Biology:Bromoperoxidase
Bromoperoxidases are enzymes that catalyse the bromination of hydrocarbons. The enzymes accomplish this reaction via the following reaction:
- RH + Br− + 1/2 H2O2 → RBr + H2O
Related chloroperoxidase enzymes effect chlorination.
In the nomenclature of haloperoxidase, bromoperoxidases classically are unable to oxidize chloride at all. For example, eosinophil peroxidase appears to prefer bromide over chloride, yet is not considered a bromoperoxidase because it is able to use chloride.
The bromoperoxidase enzymes belongs to the family of oxidoreductases, specifically those acting on a peroxide as acceptor peroxidases and haloperoxidase.
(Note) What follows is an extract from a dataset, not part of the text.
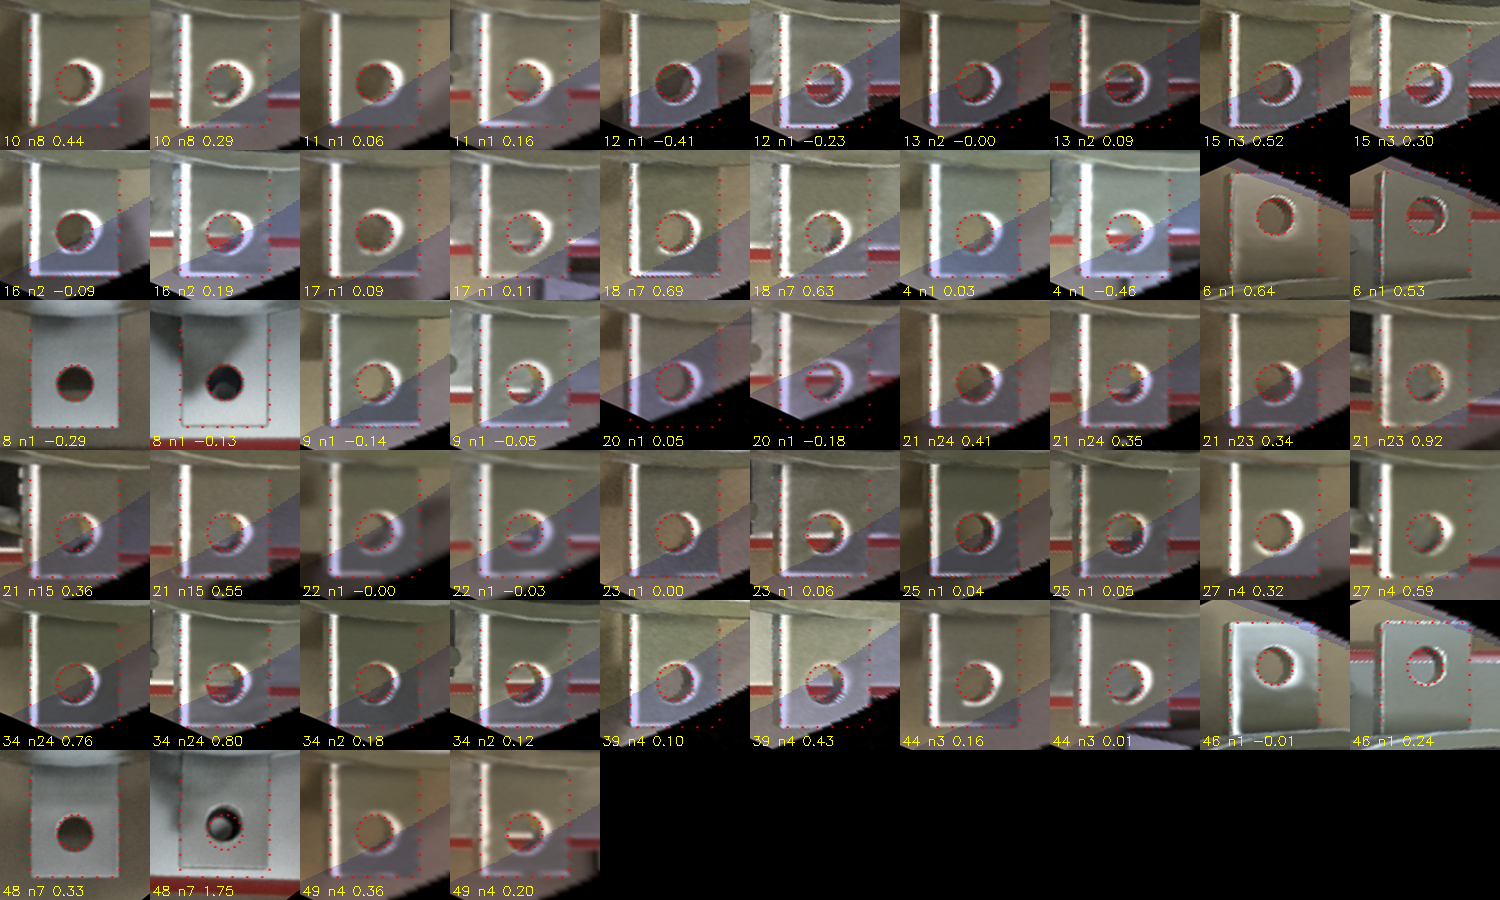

The bromoperoxidases found in marine algae feature vanadium at the active site (see vanadium bromoperoxidase). Otherwise vanadium is unusual cofactor in biology.[1] By virtue of this family of enzymes, a variety of brominated natural products have been isolated from marine sources.
Murex spp. snails have a bromoperoxidase used to produce Tyrian purple dye. The enzyme is very specific to bromide and physically stable, but has not been characterized as to its active site metal.
References
- ↑ Butler, A., "Vanadium haloperoxidases", Current Opinion in Chemical Biology, 1998, 2, 279-285.